WHO MADE IT: Boris Bangiyev is a Bukhara Jew—Uzbek of Jewish ancestry—who has grown his empire out of a tiny sliver of a shop on Coney Island Avenue. Initially, it was between a flower shop and dry cleaners and offered Uzbek dishes for takeout. Then, the restaurant grew to occupy the whole building, and the second location of Nargis was opened. Unfortunately, this second location where we took the photos, in Park Slope, is now being turned into a jazz cafe in a change of concept by Bangiyev. Park Slope doesn’t deserve to have nice things, I guess. But the original Sheepshead bay location of Nargis is up and running as a restaurant, and it now sits around 100 patrons. “Nargis” means flower, and this blossom made of perfect kabobs has enough bees flocking to it.
WHY DO WE CARE: When I used to live in Moscow, Uzbek restaurants were the ones you went to for celebrations and special occasions. The most prominent is the legendary “Uzbekistan,” which had been around since 1951. It was restored into its former splendor in the 1990s with Uzbek artisans commissioned from the capital Tashkent. But before that, it was the first restaurant I had ever visited. As a small child, I had no taste for cuisines in their most complicated.

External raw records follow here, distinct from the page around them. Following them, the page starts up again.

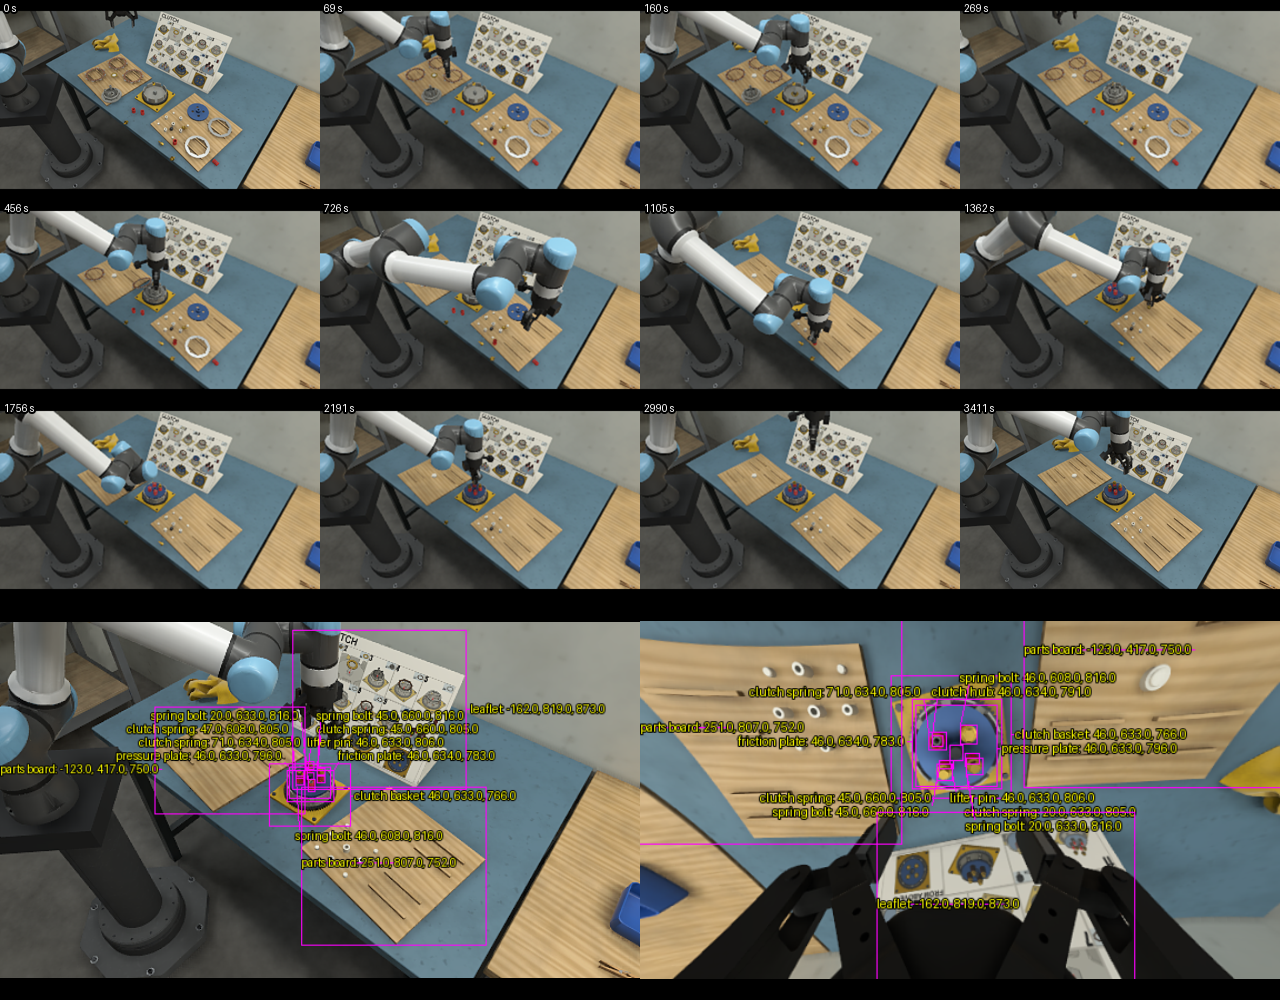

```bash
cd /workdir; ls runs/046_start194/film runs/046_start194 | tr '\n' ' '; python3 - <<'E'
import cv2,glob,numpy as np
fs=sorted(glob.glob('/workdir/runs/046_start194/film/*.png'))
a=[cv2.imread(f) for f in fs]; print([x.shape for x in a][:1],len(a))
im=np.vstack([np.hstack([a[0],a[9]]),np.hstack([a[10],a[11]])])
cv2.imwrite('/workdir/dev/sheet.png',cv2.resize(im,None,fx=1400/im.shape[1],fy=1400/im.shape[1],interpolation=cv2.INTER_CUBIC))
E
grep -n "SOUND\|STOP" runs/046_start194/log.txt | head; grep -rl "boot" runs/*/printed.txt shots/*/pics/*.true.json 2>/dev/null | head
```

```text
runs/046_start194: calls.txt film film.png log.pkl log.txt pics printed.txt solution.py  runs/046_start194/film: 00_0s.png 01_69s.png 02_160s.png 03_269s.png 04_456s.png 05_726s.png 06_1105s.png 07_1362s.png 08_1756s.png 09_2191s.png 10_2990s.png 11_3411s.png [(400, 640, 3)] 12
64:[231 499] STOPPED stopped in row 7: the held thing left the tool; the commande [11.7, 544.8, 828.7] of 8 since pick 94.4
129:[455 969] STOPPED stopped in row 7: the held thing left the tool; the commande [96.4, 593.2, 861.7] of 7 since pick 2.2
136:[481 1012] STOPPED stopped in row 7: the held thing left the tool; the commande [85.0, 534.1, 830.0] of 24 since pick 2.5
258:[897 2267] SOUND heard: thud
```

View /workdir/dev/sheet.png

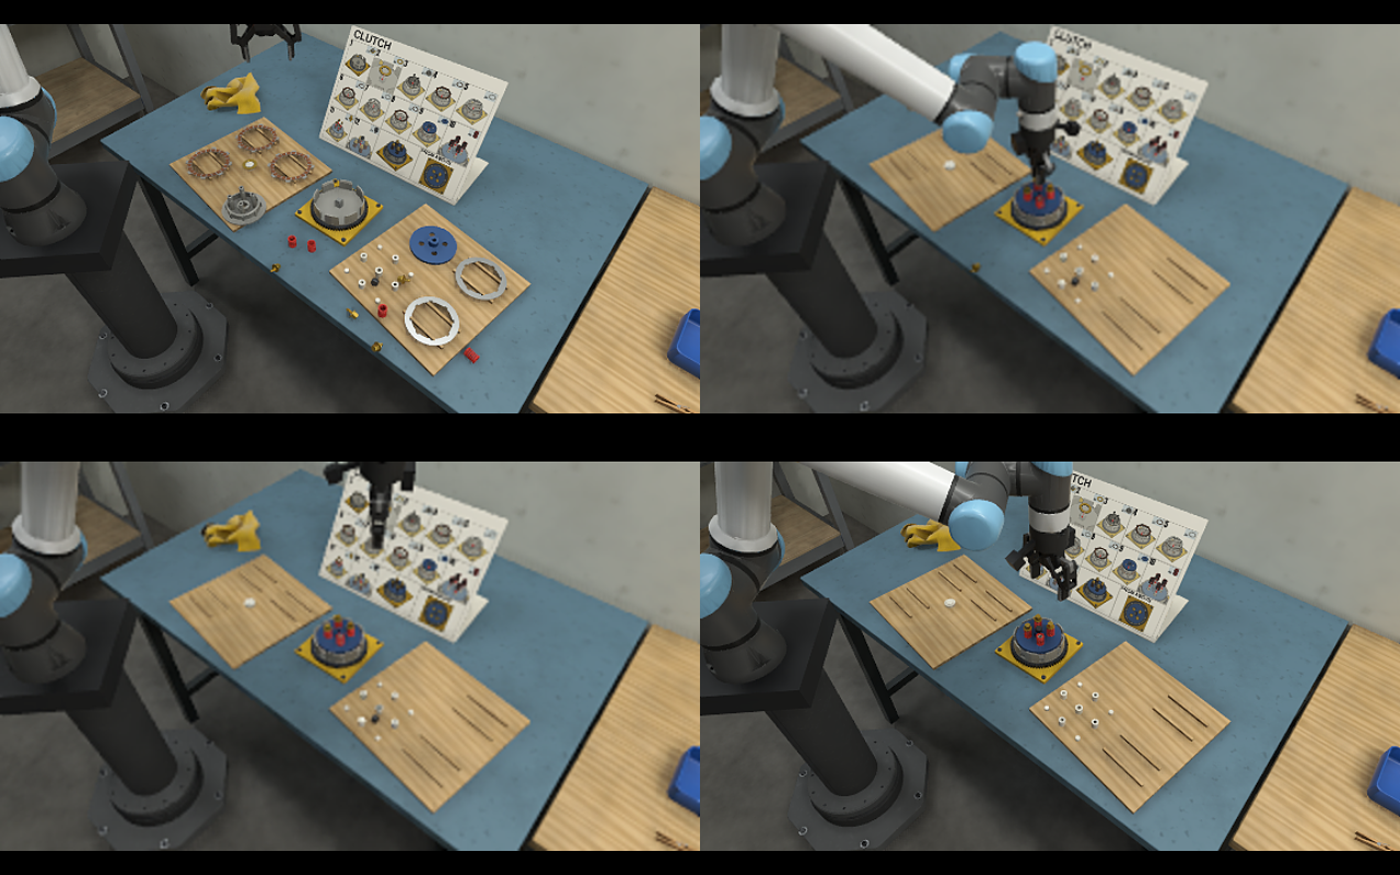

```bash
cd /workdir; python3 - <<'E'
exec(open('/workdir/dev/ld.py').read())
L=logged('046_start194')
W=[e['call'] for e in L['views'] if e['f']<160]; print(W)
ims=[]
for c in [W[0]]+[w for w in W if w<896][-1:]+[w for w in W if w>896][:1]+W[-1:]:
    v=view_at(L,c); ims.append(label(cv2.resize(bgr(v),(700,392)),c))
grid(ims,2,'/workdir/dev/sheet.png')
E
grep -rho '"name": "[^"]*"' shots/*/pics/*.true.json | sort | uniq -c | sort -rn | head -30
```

But I was absolutely in love with non, the Uzbek tandoori bread which remains one of my favorites up to this day. I also reportedly feasted on pickled garlic, which isn’t specifically Uzbek but a big thing for me, too. So to be able to have at least some of this goodness repeated in New York is priceless. In fact, I’ve been so pumped by my visits to Nargis that I got an Uzbek cookbook. I have been experimenting with the dishes at home. There’s nothing easier or more delicious than homemade achichuk made during heirloom tomato season, but I am yet to try plov out.
WHY YOU SHOULD GO WHEN IN NEW YORK: Because the flavors you will find in Uzbek cuisine are a mixture of familiar and unknown. Rice with meat, kabobs, puff pastries and bureks are all old friends that surprise with new facets of flavor in their Uzbek iterations. And have you ever had a tongue and radish salad that tastes like a hug and is decorated with pan-fried onions? Kim-chi that’s made from carrots with cumin? Or tiny dumplings with minty meat that can be pan-fried or in a clear broth? Uzbek cooking is a mind-blowing melange of the Mediterranean, the Turkic, and the East Asian, and it’s about time it was more popular with foodies.